| Are
you ready to start your small business?
In
business, there are no guarantees. There is simply no way
to eliminate all the risks associated with starting a small
business - but you can improve your chances of success with
good planning, preparation, and insight. Start by evaluating
your strengths and weaknesses as a potential owner and manager
of a small business. Carefully consider each of the following
questions.
Are
you a self-starter? It will be entirely up to you
to develop projects, organize your time, and follow through
on details.
How
well do you get along with different personalities?
Business owners need to develop working relationships with
a variety of people including customers, vendors, staff, bankers,
and professionals such as lawyers, accountants or consultants.
Can you deal with a demanding client, an unreliable vendor,
or a cranky receptionist if your business interests demand
it?
How
good are you at making decisions? Small business
owners are required to make decisions constantly - often quickly,
independently, and under pressure.
Do
you have the physical and emotional stamina to run a business?
Business ownership can be exciting, but it's also a lot of
work. Can you face six or seven 12-hour work days every
week?
How
well do you plan and organize? Research indicates
that poor planning is responsible for most business failures.
Good organization of financials, inventory, schedules,
and production can help you avoid many pitfalls.
Is
your drive strong enough? Running a business can
wear you down emotionally. Some business owners burn out quickly
from having to carry all the responsibility for the success
of their business on their own shoulders. Strong motivation
will help you survive slowdowns and periods of burnout.
How
will the business affect your family? The first few
years of business startup can be hard on family life.

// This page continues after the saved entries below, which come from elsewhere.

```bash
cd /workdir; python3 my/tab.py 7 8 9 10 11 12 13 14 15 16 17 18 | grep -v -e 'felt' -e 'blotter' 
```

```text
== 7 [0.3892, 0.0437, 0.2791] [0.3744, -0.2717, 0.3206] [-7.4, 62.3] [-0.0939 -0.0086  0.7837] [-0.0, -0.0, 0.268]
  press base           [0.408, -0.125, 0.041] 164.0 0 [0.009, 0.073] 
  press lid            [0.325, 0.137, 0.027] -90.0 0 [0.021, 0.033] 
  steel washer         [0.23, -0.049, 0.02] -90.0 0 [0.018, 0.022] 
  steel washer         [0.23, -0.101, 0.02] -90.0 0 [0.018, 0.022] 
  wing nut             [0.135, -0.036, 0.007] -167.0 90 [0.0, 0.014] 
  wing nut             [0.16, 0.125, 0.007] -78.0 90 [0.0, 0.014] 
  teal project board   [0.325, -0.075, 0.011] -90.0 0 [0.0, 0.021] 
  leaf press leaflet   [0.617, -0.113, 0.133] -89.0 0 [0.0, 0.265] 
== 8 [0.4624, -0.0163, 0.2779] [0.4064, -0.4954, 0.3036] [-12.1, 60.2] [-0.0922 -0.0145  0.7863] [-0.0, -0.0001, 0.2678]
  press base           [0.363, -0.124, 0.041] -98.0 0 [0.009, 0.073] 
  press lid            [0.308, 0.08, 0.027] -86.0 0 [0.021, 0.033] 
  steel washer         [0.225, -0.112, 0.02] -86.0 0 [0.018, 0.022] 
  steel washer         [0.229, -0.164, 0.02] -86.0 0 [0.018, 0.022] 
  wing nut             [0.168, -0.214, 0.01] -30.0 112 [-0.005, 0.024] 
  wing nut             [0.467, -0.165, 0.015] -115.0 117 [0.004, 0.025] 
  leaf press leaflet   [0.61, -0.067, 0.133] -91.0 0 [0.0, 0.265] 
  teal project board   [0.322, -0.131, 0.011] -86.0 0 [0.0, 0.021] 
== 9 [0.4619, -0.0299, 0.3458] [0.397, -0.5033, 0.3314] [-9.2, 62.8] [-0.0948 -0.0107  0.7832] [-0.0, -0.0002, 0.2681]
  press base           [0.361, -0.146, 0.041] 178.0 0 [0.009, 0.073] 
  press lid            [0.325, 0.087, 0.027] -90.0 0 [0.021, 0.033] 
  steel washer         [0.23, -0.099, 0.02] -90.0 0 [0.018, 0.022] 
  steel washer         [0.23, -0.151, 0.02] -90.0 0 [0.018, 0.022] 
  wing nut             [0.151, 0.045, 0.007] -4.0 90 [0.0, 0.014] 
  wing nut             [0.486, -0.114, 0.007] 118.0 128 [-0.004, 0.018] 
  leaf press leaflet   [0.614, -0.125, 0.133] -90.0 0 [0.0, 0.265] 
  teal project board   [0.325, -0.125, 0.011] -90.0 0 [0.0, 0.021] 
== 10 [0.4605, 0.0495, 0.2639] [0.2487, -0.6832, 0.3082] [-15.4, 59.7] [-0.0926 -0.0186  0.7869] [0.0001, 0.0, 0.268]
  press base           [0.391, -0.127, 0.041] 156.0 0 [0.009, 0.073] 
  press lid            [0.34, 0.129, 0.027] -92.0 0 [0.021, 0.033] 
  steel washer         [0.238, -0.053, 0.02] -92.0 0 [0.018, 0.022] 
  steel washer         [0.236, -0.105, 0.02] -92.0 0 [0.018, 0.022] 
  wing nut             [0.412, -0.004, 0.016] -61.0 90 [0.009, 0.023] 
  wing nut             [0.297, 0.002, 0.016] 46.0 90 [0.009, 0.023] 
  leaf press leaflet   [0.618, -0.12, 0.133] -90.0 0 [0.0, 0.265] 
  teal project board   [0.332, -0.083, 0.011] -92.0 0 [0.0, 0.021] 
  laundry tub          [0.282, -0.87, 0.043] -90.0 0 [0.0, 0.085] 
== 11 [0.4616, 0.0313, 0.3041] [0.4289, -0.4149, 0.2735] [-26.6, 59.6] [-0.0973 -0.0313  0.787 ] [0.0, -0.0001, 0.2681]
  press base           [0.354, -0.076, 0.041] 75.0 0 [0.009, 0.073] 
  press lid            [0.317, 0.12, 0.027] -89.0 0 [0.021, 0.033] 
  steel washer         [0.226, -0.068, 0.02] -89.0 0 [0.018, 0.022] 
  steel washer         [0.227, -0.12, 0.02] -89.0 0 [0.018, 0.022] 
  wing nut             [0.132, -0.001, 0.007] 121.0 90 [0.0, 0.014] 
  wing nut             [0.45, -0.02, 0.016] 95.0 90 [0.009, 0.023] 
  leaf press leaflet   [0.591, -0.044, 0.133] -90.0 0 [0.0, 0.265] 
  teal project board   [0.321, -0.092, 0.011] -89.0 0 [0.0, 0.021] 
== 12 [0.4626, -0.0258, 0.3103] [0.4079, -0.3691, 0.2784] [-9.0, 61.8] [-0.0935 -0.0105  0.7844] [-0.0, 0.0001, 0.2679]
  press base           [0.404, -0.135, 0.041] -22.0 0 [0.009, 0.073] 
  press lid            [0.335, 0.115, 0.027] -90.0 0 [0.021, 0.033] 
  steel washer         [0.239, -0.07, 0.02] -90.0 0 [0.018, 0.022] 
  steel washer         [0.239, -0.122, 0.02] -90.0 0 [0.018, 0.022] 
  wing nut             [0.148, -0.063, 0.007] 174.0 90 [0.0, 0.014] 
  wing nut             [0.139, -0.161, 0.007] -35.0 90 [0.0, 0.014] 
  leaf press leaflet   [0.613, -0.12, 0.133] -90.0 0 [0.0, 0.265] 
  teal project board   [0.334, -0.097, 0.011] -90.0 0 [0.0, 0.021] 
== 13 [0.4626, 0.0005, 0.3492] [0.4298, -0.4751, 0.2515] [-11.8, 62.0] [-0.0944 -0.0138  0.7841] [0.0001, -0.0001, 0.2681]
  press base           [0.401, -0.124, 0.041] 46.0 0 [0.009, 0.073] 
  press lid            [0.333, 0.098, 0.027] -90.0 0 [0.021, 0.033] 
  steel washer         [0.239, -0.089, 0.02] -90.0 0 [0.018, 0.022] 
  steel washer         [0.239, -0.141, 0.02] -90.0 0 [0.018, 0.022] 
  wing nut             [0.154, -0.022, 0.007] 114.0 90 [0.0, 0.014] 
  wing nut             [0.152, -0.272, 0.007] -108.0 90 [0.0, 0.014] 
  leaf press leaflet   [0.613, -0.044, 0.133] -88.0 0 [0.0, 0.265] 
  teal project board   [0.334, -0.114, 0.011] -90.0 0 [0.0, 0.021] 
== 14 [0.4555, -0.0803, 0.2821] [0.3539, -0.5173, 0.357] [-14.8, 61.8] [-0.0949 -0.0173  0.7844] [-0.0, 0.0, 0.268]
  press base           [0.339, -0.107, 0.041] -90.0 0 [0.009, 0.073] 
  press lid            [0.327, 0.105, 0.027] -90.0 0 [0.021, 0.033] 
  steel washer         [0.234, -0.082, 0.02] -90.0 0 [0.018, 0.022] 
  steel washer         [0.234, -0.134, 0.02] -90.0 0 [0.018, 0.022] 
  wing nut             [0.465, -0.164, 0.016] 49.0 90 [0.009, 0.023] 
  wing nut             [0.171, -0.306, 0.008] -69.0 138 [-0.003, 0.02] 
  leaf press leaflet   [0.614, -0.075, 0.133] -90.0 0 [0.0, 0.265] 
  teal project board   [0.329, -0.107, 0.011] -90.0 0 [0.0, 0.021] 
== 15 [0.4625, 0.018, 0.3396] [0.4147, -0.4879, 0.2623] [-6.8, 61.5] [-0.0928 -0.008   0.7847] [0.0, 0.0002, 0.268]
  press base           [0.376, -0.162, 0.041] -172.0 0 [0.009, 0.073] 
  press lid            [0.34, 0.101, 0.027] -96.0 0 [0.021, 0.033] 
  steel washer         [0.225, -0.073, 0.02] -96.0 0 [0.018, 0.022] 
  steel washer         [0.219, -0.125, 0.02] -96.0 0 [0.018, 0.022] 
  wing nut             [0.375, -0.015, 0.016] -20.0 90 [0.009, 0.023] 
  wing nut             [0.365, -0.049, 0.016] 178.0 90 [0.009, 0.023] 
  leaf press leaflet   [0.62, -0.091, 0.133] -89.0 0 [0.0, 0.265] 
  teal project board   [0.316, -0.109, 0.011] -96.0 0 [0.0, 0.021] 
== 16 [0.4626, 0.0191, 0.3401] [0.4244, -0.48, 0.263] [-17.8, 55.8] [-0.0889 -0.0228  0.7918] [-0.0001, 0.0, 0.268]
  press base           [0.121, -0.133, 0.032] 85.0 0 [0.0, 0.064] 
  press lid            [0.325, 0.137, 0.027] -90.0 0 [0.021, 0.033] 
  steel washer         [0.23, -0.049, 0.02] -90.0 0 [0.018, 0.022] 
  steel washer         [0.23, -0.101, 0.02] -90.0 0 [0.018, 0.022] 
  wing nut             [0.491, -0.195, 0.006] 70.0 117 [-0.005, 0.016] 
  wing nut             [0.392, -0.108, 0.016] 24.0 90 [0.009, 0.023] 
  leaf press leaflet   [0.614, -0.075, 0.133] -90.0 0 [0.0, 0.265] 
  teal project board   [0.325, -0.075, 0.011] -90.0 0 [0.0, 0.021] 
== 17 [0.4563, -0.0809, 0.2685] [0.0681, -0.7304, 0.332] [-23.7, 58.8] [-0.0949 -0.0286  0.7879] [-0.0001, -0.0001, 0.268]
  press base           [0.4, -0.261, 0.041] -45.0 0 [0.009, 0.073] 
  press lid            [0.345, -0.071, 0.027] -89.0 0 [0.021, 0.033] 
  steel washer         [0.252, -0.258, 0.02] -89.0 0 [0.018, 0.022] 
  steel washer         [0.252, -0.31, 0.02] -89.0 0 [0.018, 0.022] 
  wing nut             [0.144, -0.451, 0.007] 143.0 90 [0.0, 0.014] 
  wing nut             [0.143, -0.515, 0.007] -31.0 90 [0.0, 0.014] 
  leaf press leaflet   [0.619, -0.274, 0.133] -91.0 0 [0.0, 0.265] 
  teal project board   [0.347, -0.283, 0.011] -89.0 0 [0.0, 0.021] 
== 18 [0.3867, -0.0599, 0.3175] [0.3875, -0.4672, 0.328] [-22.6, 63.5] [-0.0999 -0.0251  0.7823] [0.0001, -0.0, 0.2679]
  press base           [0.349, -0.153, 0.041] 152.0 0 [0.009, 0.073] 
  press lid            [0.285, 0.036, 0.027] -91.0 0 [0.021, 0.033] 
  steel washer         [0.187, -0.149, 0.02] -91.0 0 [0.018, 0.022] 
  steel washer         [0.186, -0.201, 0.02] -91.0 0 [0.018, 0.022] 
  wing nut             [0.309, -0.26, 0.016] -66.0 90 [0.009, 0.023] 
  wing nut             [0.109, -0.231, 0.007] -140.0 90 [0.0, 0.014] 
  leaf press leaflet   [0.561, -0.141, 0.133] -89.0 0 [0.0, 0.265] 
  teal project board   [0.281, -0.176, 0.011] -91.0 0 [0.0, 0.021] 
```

It's important for family members to know what to expect and
for you to be able to trust that they will support you during
this time. There also may be financial difficulties until
the business becomes profitable, which could take months or
years. You may have to adjust to a lower standard of living
or put family assets at risk in the short-term.
Why
Small Businesses Fail
Success
in business is never automatic. It isn't strictly based on
luck - although a little never hurts. It depends primarily
on the owner's foresight and organization. Even then, of course,
there are no guarantees.
Starting
a small business is always risky, and the chance of success
is slim. According to the U.S. Small Business Administration,
over 50% of small businesses fail in the first year and 95%
fail within the first five years.
The
most common reasons for small business failure:
1:Lack of experience
2:Insufficient capital (money)
3:Poor location
4:Poor inventory management
5:Over-investment in fixed assets
6:Poor credit arrangements
7:Personal use of business funds
8:Unexpected growth
Gustav Berle adds two more reasons in The Do It Yourself Business
Book:
9:Competition
10:Low sales
More Reasons Why Small Businesses Fail
These
figures aren't meant to scare you, but to prepare you for
the rocky path ahead. Underestimating the difficulty of starting
a business is one of the biggest obstacles entrepreneurs face.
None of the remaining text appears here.